You know when you read/watch all the podcasts and TED talks and interviews and articles about managing your digital consumption, and how people share their habits and wink knowingly, like “yeah, as soon as I wake up in the morning I turn on my phone, and then I’m never without it?” That’s not me. When I go to bed, I my phone is on airplane mode and I often go an hour or more in the morning without turning it back on. I write and reflect, review and organize, get the day’s game plan in place, and only then turn my phone on to join the rest of the world.
Does the endless scrolling and onslaught of ‘mental clutter’ feel overwhelming? That I can only handle small doses before succumbing to the intentionally engineered, addiction-like vortex of mindless consumption? What I do like is when I talk to the people I meet online. So, I check in once or twice a day for 10 minutes and that’s it. When I engage with colleagues and admit this aversion, I often feel like an anachronistic Luddite and that I’m throwing away opportunities to be a modern entrepreneur, musician, author, environmentalist, and social person. It seems I never know what’s going on anymore unless I’m plugged into social media and scrolling endlessly through a million events, posts, updates, and links.
In my book, Three Colors, Twelve Notes, I share lots of stories to encourage people to get curious, try new things, and also follow their instincts. I’ve got to walk my talk here and follow what I know to be right for me. Find the balance of the incredible value of using social media to connect, create and communicate with people, ideas, and experiences without overdoing it. To engage with modern, rapidly evolving tools and systems that connect the world and also to stay present with the simple things that enrich my daily life.
Finally, I have found that I need to defrag and reboot my human system daily. I recently read the term ‘dopamine fasting’ to describe 12 hours when you don’t use anything that gives you that immediate, satisfactory hit of dopamine – online shopping, social media, online news, the insatiable digital snacking that ultimately never satisfies.

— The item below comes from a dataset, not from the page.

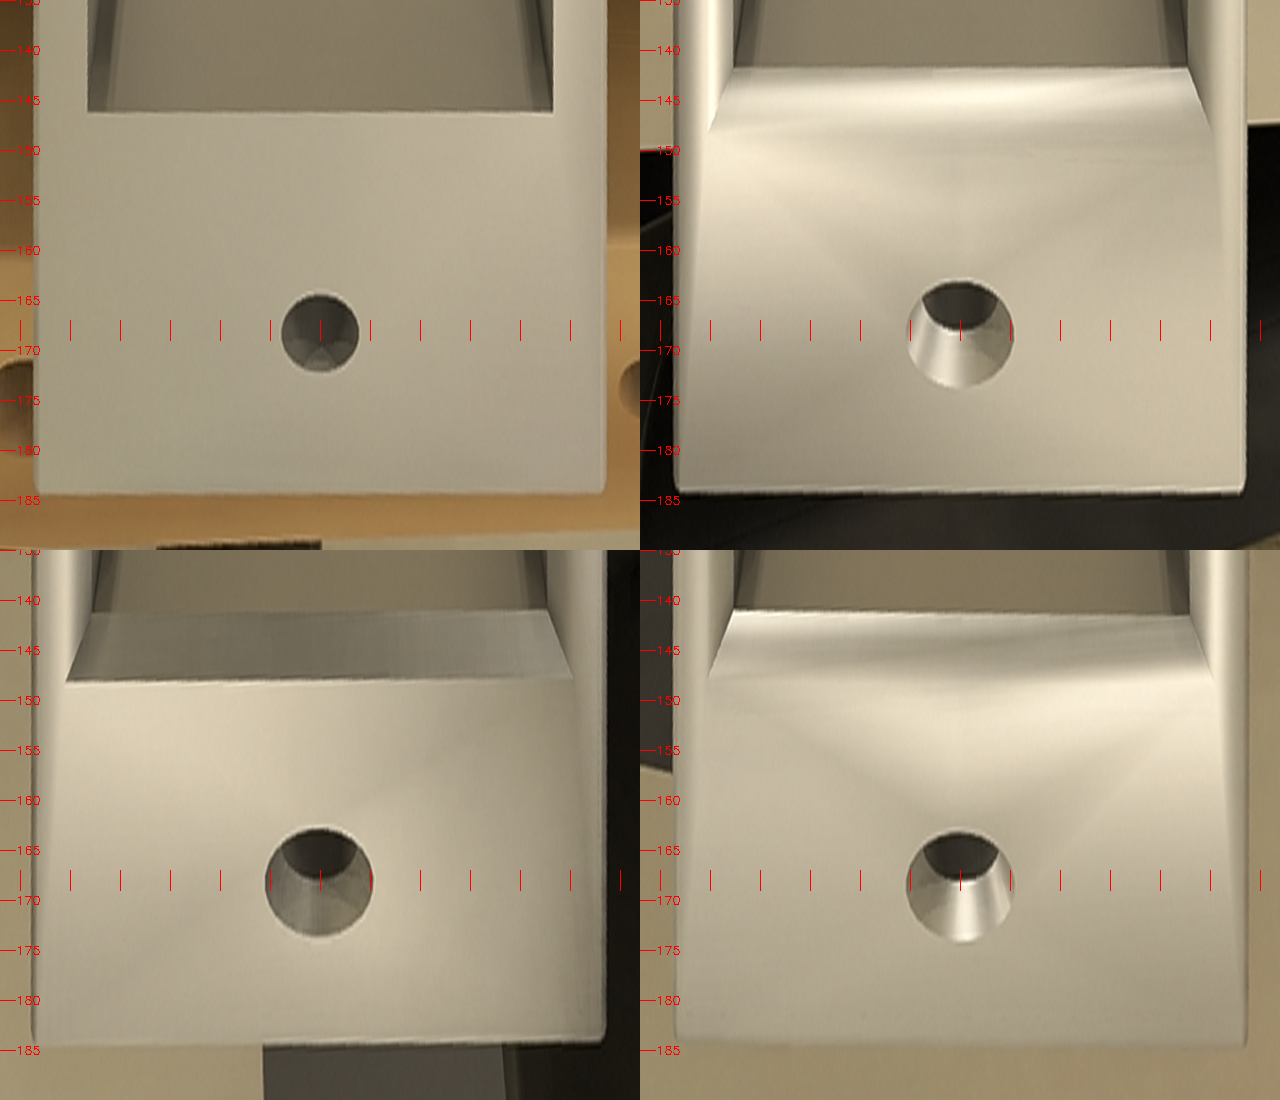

If I don’t immediately click a ‘thumbs up’ on your comment or respond to an instant message, please don’t hold it against me. Sometimes I take a few needed days off. I see and appreciate the support, and I love connecting, even if it’s slower. And feel free to email me at catherine@revelios.com any time! I know that it might seem analogous to using a rotary phone. Still, my email has become a magic hub of all incoming communications, where all my social media messages are forwarded.
The irony, of course, is that I will be posting this on my website and sharing through social media, and likely people will roll their eyes and say, “Aha! You are using what you say you don’t want to use!” And therein lies the rub.